MP aponta \"quarteirização\" de mão-de-obra na Saúde
A Prefeitura de Santa Bárbara d\' Oeste pode ser proibida de contratar médicos não concursados para prestar atendimento no Pronto Socorro \"Dr. Afonso Ramos\". É o que pretende o promotor Leonardo Romano Soares através de ação civil pública proposta contra o município na semana passada, onde ele cita que a situação é inconstitucional por representar \"quarteirização\" de mão-de-obra, uma vez que o serviço já é terceirizado para a Santa Casa de Misericórdia. Soares apurou em inquérito civil que a prefeitura realiza essas contratações há longo tempo nesse PS, que é uma unidade publica e integrada ao SUS-Sistema Único de Saúde, especialmente para realizar plantões médicos. Na ação, o promotor cita o convênio firmado entre a prefeitura e a Santa Casa de Misericórdia (mantenedora do Hospital Santa Bárbara), que foi renovado no início deste ano, e que permite a contratação dos médicos. \"A Santa Casa de Misericórdia, associação civil que gerencia o Hospital Santa Bárbara, é mantida quase que exclusivamente com receitas públicas derivadas de convênio com o município. Ao receber o repasse de verbas, ela contrata uma empresa de terceirização de mão-de-obra que fornece os médicos. Esses médicos são cedidos, integral ou parcialmente, para atuarem nos plantões do Pronto Socorro Afonso Ramos\", menciona.
O promotor lembra na ação que no quadro do município há empregos vagos de médicos e que concurso público está sendo realizado para o provimento, inclusive para atuação nos plantões do pronto socorro. Mas ele também observa que, mesmo contratando concursados para o PS, o município não fica impedido de se valer dos profissionais cedidos pela Santa Casa.

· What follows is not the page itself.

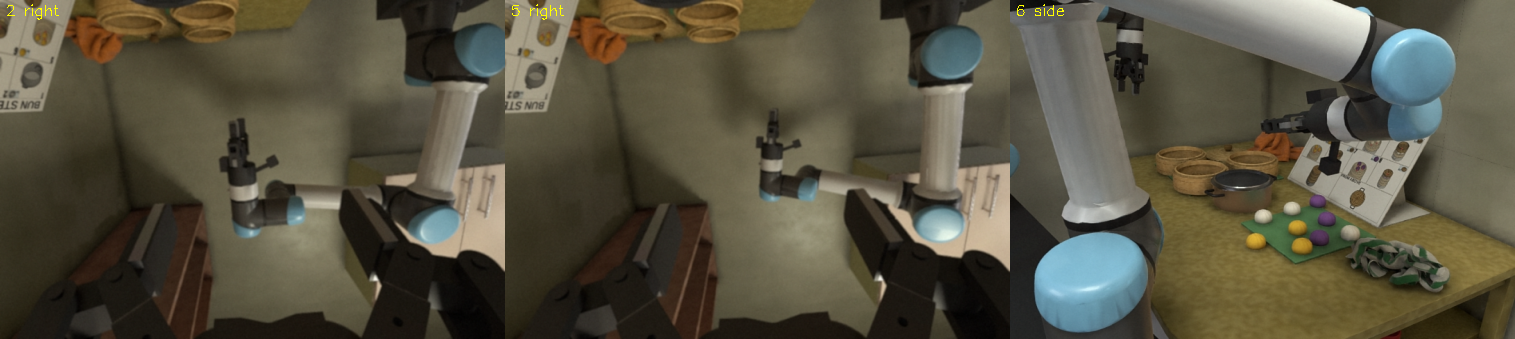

A situação, no entendimento do promotor, é evidentemente inconstitucional por representar \"quarteirização\" de mão-de-obra, uma vez que o serviço já é terceirizado para a Santa Casa.
A necessidade dos médicos é considerada pelo promotor, assim como os prejuízos que pode ocasionar a retirada imediata desse serviço. Por isso, a fim de aguardar o término do concurso público, ele considerou razoável o prazo de seis meses para encerrar em definitivo essa terceirização. Ele pediu liminar para proibir o município de, em seis meses, empregar médicos não concursados no PS Dr Afonso Ramos, especialmente os cedidos pela Santa Casa de Misericórdia, sob pena de multa única por cada plantão efetuado, não inferior a R$ 5 mil.
A liminar foi negada pelo juiz Thiago Garcia Navarro Senne Chicarino, da 1ª Vara Cível. Apesar de considerar a inconstitucionalidade apontada pelo MP, ele entendeu não ser o caso de conceder a liminar, ao menos agora, por dois motivos, sendo um deles, a publicação de edital pelo município para contratação de médicos. Outro motivo citado pelo juiz é a atual situação da classe médica desmotivada por cargos públicos por meio de concursos, tanto em razão de suposta falta de incentivos à carreira, quanto, em função de déficit estrutural dos hospitais públicos, situação na qual pode ser enquadrado, segundo ele, o PS Dr.Afonso Ramos. Chicarino considera insuficiente o prazo de seis meses para regularização da questão do atendimento médico naquela unidade e considera também a situação de urgência ainda maior que a população poderia ficar em caso do acatamento da liminar, se porventura ficar sem atendimento médico no PS. Em seu despacho, considerou razoável aguardar a manifestações dos envolvidos na ação para melhor análise da questão e mandou citar a prefeitura. O Diário tentou contato com a assessoria jurídica da prefeitura ontem à noite para comentar sobre a ação civil, mas não conseguiu.